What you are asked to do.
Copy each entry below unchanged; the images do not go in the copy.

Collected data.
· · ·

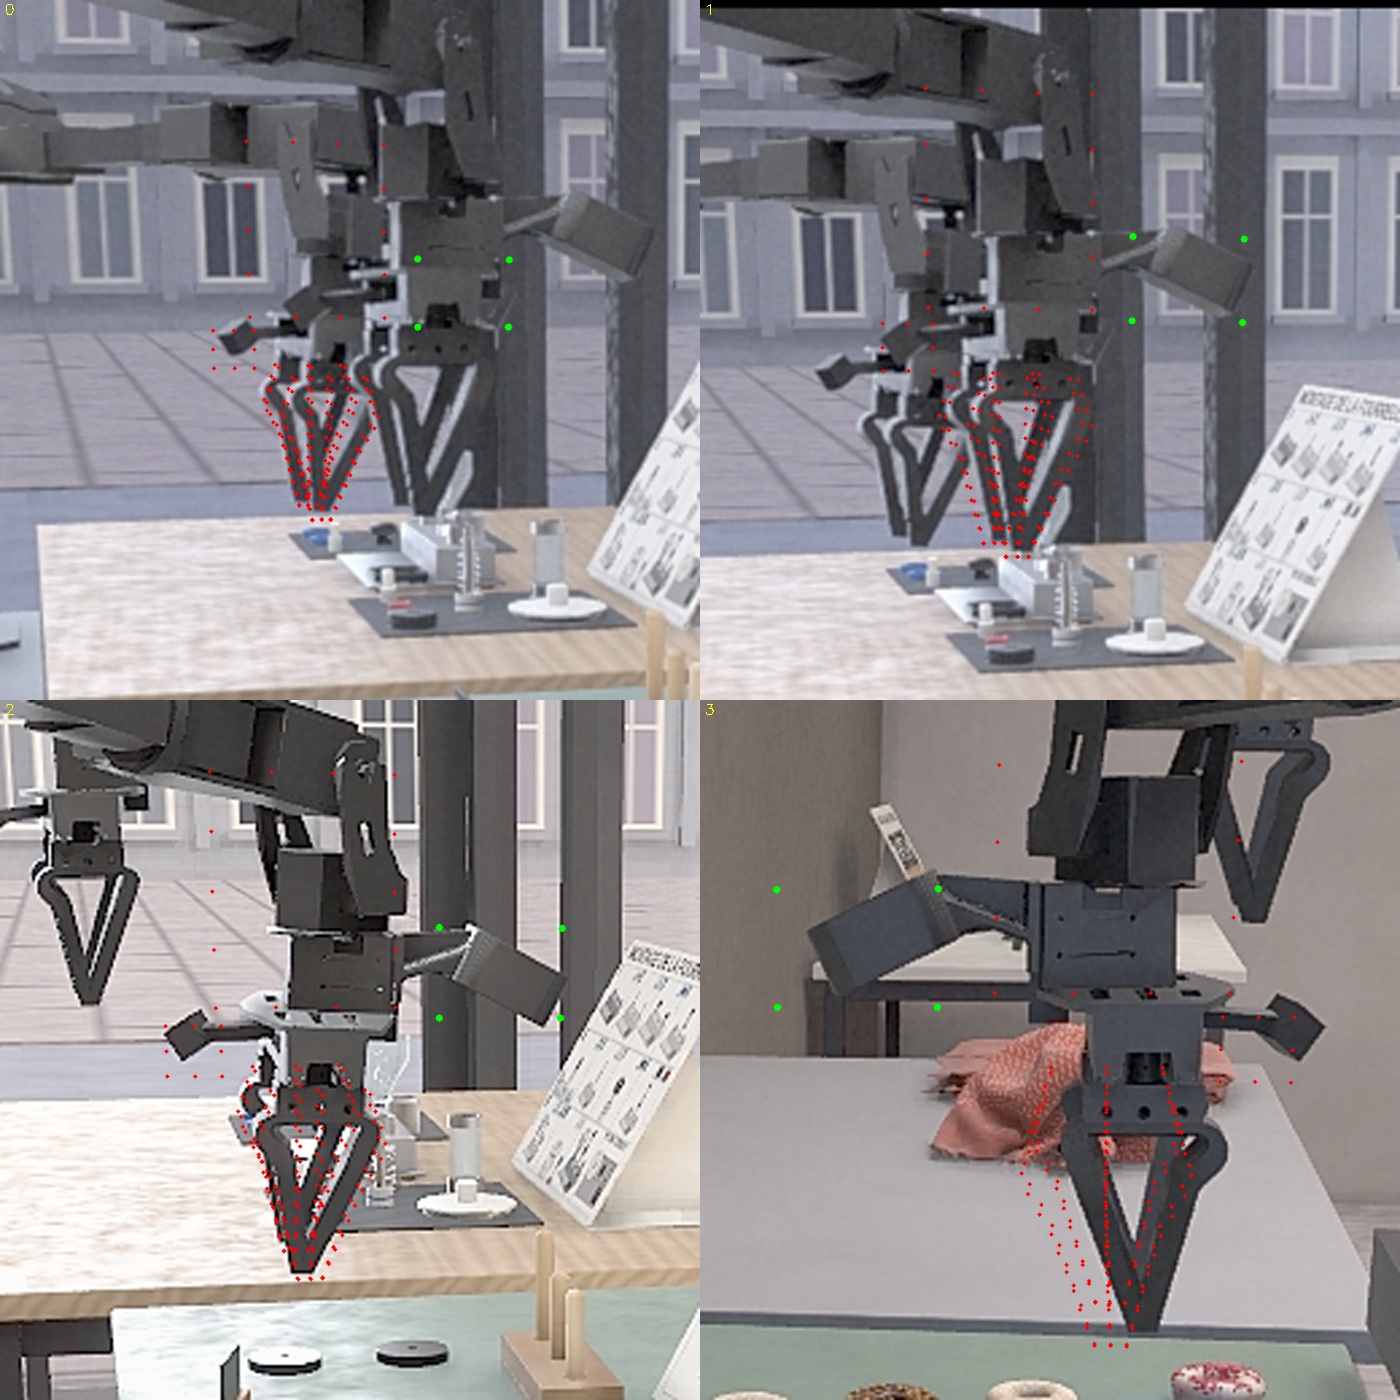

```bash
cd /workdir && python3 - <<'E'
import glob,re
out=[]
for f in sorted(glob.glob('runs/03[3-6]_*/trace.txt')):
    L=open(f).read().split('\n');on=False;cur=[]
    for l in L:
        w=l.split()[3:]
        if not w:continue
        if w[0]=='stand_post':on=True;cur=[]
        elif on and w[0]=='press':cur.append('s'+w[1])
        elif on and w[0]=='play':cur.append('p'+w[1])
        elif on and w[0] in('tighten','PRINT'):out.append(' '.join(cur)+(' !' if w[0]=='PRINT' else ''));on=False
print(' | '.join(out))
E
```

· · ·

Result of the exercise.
```bash
cd /workdir && python3 - <<'E'
import glob,re
out=[]
for f in sorted(glob.glob('runs/03[3-6]_*/trace.txt')):
    L=open(f).read().split('\n');on=False;cur=[]
    for l in L:
        w=l.split()[3:]
        if not w:continue
        if w[0]=='stand_post':on=True;cur=[]
        elif on and w[0]=='press':cur.append('s'+w[1])
        elif on and w[0]=='play':cur.append('p'+w[1])
        elif on and w[0] in('tighten','PRINT'):out.append(' '.join(cur)+(' !' if w[0]=='PRINT' else ''));on=False
print(' | '.join(out))
E
```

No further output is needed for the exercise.